Unser Entschluss war bitter aber kam sofort. So schön kann Harlem gar nicht sein, dass wir 6 Stunden vor einer Brücke warten. So fuhren wir weiter nach Amsterdam in den Sixhaven. Die zwei Male davor waren wir in der Amsterdam Marina gewesen, die uns sehr gefallen hat und entgegen der Warnung von anderen Seglern vor dem Lärm der Werft wir davon nichts mitbekommen haben. Der Sixhaven ist modernisiert worden. Neue Sanitärgebäude und teilweise neue Stege. Sehr schön, aber die elektrische Versorgung ist nur mit 6 Ampere abgesichert. D.h. fast jede 220 Volt Zusatzabnahme z.B. Kaffeemaschine , Wasserkocher usw. blockiert die Stromversorgung. So war an diesem Tag die Hauptbeschäftigung des Hafenmeisters die Sicherungen wieder rein zu drehen.

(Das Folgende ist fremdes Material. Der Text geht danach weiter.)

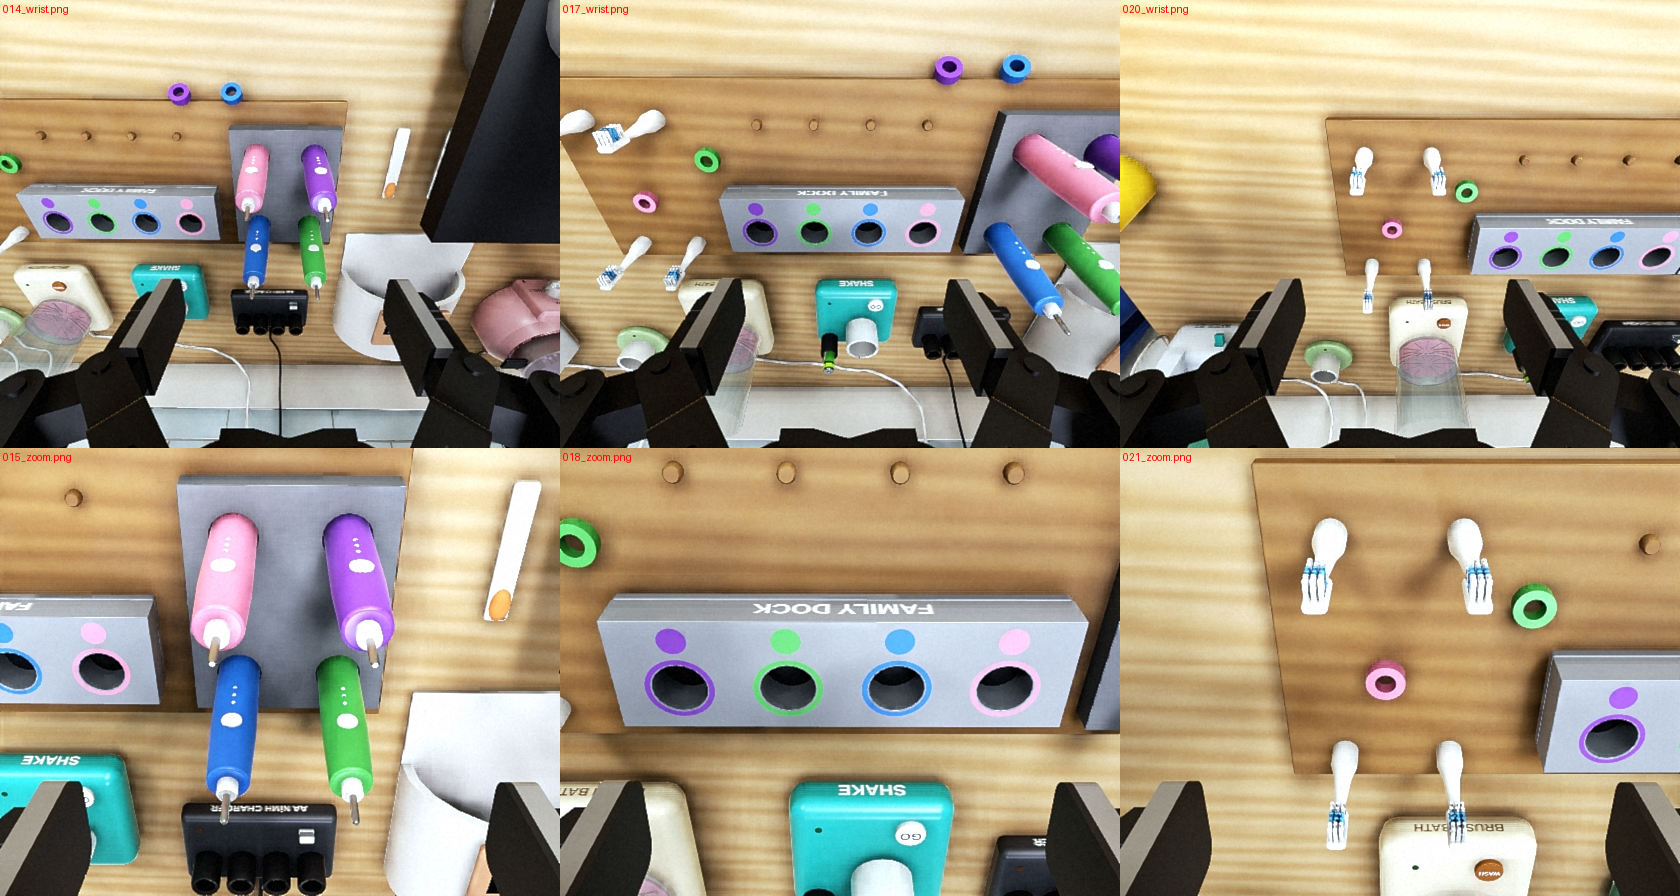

Nach einem Tag Aufenthalt in Amsterdam ging es dann weiter nach Norden. Eigentlich war das Ziel Enkhuizen. Aber auch heute stimmte die Windvorhersage so gar nicht. Es begann mit fast nichts und steigerte sich dann fast schneller als wir reffen konnten auf 7 Beaufort. Das ganze natürlich direkt gegen an. Als uns dann kurz vor Volendam beim 2. Reffen auch noch die Fockschot trotz Achtknotens durch rauschte, holten wir alle Segel runter und blieben in Volendam.
Am nächsten Tag wieder das gleiche Spiel. Auf der Strecke Volendam bis Enkhuizen fast nichts. Kurz vor der Schleuse brauste der Wind auf. Wir hatten uns auf ein problemloses Schleusen eingestellt, weil hier anders als in Ijmoiden fast kein Schiff vor uns zur Schleuse fuhr. Dann aber nach der Kurve sahen wir womit wir nicht gerechnet hatten. Die Schiffe hatten in Dreierreihen festgemacht und andere pendelten davor hin und zurück. Die Schleuse hatte einen Stromausfall. Es dauerte ca. 1 Stunde bis wieder alles funktionierte und wir kamen auch wieder bei der 2. Schleusung mit. Diesmal konnten wir aber nicht an einer Schleusenwand festmachen, sondern mussten uns in der Mitte durch hangeln und an einem deutlich kleineren als dem unseren festmachen. Trotzdem, es klappte alles prima. Nachdem wir den Kanal in Enkhuizen verlassen hatten, wurden die Segel gesetzt und der Kurs zeigt bei 4 Beaufort mit Halbwind Richtung Hindeloopen. Traumsegeln. Der Wind entwickelte sich auf der Strecke immer mehr in Richtung 7 Beaufort und kam immer vorlicher, so dass zum Schluss wieder das 2. Reff hart am Wind stand.
Es waren segeltechnisch sportliche Tage rund Nordholland in denen wir 138 Seemeilen zurücklegten, mindestens die Hälfte der Zeit im 2. Reff gegen an waren, die aber trotz der Kälte viel Spaß gemacht haben und in denen wir wieder vieles dazu gelernt haben.